Completing PART A. On the form, the owner must fully complete PART A, which explains how the new rent has been computed. We’ve provided a sample RTP-8 form (see the August issue PDF, p. 7) illustrating how an owner might fill out the form. Assuming a legal rent of $1,000 on Sept. 30 preceding the commencement date of a renewal lease, the sample form shows a guideline increase of $30 for a one-year lease renewal and increases of $27.50 for the first year and $32.88 for the second year on a two-year renewal lease. Therefore, the new legal rent for the sample apartment should the tenant choose a two-year lease renewal would be $1,027.50 for the first year and $1,060.38 for the second year.
Tenant’s timeline. After the renewal offer is made, the tenant has 60 days to choose a lease term, sign the lease, and return it to the owner. If the tenant doesn’t accept the renewal lease offer within this 60-day period, the owner may refuse to renew the lease and, if the tenant hasn’t moved out after the expiration of the current lease, may also proceed in court to have the tenant evicted.
Returning fully executed lease. When a tenant signs the renewal lease form and returns it to the owner, the owner must return the fully signed and dated copy to the tenant within 30 days. If an owner doesn’t return a copy of the fully executed renewal lease form to the tenant within 30 days of receiving the signed lease from the tenant, the tenant should still pay the new rent but can file a complaint form for failure to furnish a copy of a signed lease with the DHCR.
A renewal should go into effect on or after the date that it’s signed and returned to the tenant but no earlier than the expiration date of the current lease. In general, the lease and any rent increase may not begin retroactively.
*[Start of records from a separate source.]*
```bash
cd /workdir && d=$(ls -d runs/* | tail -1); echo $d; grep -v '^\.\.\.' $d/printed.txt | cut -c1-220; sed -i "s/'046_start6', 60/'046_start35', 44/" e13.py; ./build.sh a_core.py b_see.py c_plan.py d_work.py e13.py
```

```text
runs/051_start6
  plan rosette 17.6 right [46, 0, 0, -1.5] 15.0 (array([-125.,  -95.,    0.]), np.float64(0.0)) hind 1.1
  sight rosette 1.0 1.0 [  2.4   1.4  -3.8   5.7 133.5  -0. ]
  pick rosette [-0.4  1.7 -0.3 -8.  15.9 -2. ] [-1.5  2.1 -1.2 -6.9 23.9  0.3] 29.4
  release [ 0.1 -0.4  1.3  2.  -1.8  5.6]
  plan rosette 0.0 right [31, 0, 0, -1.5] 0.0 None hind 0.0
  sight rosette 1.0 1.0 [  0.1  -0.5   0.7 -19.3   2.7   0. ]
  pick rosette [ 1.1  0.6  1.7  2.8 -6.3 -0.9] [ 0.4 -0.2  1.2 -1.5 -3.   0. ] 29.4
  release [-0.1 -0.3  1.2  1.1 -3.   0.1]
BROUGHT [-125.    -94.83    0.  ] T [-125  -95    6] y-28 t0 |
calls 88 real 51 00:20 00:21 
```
Renewal leases must keep the same terms and conditions as the expiring lease unless a change is necessary to comply with a specific law or regulation. Also, when a tenant receives the Lease Renewal Form, a copy of the New York City Lease Rider For Rent Stabilized Tenants must be attached. The rider explains how the proposed rent was computed and describes the rights and obligations of tenants and owners under the Rent Stabilization Law.
Reasons for Not Renewing a Lease
An owner can refuse to renew a lease for several reasons, some of which are:
- The owner or a member of the owner’s immediate family needs the apartment for their personal use and primary residence. If the tenant is a senior citizen or disabled, special rules apply;
- The apartment is not used as the tenant’s primary residence;
- The owner wants to take the apartment off the rental market, either to demolish the building for reconstruction or use it for other purposes permitted by law.
When the owner doesn’t offer the tenant a renewal lease for one of these reasons, however, the owner must give the tenant written notice of nonrenewal during the lease-offering time frame described above. Failure to serve this notice on the tenant during this time frame will entitle the tenant to a renewal lease.
Applying RGB Increases to Preferential Rents
A preferential rent is a rent that an owner agrees to charge that’s lower than the legal regulated rent that the owner could lawfully collect. As a result of the Housing Stability & Tenant Protection Act (HSTPA), there are restrictions to preferential rent adjustments. Tenants who were paying a preferential rent as of June 14, 2019, retain the preferential rent for the life of the tenancy.
Owners who are collecting a preferential rent, upon renewal of the lease, can increase the legal and preferential rents by the lawful rate increases (such as Rent Guidelines Board increases and other increases allowed by the Rent Stabilization Law), but only collect an increase based on the preferential rent. The higher legal regulated rent and related increases can be collected only when the apartment is vacated and rented to a subsequent tenant.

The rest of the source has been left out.